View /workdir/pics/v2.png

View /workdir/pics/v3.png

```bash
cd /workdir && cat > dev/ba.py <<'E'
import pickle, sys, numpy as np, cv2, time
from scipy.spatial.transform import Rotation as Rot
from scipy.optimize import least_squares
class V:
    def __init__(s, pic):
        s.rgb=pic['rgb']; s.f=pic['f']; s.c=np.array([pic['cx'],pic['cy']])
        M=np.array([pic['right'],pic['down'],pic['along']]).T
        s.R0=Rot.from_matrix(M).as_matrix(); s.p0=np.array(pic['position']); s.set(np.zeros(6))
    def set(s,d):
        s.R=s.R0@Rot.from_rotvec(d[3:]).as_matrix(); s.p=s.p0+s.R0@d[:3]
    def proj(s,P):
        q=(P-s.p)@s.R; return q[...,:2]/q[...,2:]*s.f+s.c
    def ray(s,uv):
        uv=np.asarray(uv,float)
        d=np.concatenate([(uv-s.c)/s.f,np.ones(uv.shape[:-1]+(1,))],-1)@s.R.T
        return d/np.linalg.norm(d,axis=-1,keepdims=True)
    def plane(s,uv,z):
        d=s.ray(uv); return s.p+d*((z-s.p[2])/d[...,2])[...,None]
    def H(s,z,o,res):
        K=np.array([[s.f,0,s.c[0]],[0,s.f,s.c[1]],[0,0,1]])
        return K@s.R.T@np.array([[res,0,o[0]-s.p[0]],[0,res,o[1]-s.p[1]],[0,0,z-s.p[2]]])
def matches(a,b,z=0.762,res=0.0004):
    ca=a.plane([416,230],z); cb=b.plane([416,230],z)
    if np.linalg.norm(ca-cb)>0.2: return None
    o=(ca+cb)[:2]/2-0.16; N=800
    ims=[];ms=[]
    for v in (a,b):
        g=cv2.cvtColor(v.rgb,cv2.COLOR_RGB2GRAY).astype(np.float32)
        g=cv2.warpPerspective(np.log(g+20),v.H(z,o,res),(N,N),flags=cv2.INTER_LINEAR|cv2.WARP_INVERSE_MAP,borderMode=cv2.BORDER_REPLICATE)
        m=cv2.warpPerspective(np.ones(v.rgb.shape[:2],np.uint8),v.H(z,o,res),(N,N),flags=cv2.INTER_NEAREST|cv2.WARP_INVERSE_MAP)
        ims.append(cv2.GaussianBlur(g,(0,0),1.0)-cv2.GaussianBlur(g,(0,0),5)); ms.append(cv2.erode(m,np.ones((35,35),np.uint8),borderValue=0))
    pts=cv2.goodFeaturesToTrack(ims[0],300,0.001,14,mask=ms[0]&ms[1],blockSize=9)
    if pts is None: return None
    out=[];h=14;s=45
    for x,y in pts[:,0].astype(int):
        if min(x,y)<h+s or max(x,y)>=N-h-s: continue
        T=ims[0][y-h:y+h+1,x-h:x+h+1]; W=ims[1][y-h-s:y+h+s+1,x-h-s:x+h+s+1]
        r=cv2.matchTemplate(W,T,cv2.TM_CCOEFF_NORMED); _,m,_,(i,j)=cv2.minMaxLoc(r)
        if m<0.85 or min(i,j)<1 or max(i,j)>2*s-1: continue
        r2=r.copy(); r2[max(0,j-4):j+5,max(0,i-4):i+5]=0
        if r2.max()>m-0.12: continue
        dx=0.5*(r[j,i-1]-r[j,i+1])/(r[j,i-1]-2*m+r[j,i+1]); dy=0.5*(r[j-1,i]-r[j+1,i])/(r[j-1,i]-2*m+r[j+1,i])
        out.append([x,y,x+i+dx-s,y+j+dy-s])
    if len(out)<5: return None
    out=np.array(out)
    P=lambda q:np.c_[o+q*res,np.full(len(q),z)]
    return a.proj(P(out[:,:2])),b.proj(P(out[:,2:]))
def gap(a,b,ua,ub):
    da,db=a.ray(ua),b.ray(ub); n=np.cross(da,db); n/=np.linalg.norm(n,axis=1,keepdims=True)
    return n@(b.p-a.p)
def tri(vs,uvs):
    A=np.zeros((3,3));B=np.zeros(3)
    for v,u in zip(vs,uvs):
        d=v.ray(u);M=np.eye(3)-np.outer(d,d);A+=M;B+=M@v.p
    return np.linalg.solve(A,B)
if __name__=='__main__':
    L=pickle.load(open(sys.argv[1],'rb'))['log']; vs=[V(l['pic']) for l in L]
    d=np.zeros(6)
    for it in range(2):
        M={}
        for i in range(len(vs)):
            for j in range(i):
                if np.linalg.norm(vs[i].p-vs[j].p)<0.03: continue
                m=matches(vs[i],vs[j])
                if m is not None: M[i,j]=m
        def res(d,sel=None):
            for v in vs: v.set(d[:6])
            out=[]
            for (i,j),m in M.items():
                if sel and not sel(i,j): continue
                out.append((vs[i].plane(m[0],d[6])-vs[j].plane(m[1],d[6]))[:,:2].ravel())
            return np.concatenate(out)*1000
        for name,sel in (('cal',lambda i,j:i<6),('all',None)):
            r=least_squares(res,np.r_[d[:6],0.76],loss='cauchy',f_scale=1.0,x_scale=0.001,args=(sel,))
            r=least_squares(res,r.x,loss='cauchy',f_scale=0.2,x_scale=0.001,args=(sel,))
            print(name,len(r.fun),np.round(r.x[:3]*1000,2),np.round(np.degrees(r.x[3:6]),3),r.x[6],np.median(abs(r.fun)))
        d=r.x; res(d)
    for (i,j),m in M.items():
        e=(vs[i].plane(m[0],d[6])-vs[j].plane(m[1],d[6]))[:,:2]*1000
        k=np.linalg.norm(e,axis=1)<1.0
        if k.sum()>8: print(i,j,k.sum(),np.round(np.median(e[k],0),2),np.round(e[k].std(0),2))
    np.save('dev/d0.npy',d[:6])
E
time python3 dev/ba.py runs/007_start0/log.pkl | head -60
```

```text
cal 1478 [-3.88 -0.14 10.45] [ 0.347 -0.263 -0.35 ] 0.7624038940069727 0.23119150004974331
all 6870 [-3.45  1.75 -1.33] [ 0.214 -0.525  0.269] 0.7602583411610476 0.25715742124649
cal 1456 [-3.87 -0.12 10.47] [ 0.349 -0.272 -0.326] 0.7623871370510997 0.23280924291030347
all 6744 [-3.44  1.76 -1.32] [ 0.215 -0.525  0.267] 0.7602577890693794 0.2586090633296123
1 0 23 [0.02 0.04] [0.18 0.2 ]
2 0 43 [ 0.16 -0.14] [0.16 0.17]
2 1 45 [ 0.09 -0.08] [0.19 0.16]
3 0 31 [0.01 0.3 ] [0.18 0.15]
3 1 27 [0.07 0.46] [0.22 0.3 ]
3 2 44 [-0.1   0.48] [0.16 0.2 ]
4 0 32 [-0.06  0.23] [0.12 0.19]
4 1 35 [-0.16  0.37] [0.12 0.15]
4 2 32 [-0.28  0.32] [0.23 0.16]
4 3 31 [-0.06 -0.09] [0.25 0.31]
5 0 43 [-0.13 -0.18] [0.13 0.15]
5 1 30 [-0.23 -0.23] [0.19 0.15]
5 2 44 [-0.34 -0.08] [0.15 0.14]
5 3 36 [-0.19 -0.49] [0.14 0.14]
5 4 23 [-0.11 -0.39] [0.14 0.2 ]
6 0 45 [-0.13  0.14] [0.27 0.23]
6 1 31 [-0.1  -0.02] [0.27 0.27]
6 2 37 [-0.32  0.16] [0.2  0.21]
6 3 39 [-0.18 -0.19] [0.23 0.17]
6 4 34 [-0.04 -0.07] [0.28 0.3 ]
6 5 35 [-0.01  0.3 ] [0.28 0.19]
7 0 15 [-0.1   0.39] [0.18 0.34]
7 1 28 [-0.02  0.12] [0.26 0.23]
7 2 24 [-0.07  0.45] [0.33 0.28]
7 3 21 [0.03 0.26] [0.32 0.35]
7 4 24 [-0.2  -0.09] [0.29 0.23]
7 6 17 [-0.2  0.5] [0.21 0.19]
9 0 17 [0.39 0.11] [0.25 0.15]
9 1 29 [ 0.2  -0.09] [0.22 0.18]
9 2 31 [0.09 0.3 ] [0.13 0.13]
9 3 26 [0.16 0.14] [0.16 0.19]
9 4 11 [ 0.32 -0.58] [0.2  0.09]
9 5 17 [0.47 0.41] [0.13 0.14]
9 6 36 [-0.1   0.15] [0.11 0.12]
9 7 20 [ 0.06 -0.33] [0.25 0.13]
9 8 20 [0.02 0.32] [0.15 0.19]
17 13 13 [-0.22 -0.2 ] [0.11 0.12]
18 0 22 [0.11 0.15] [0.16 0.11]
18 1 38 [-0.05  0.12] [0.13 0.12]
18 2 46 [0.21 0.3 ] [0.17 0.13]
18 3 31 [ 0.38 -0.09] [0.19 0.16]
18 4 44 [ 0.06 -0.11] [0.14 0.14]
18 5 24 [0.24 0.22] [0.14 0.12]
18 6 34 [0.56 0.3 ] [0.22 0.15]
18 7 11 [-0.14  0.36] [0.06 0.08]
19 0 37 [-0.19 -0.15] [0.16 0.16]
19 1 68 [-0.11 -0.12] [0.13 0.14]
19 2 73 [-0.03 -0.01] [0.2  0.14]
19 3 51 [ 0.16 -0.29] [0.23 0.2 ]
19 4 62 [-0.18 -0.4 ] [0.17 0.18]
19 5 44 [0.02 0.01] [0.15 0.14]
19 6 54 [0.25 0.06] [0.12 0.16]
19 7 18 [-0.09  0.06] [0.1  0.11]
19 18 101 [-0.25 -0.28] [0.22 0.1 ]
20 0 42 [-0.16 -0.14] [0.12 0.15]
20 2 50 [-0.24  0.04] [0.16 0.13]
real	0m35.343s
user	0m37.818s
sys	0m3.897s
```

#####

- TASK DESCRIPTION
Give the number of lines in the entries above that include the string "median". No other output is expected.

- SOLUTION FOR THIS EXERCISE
2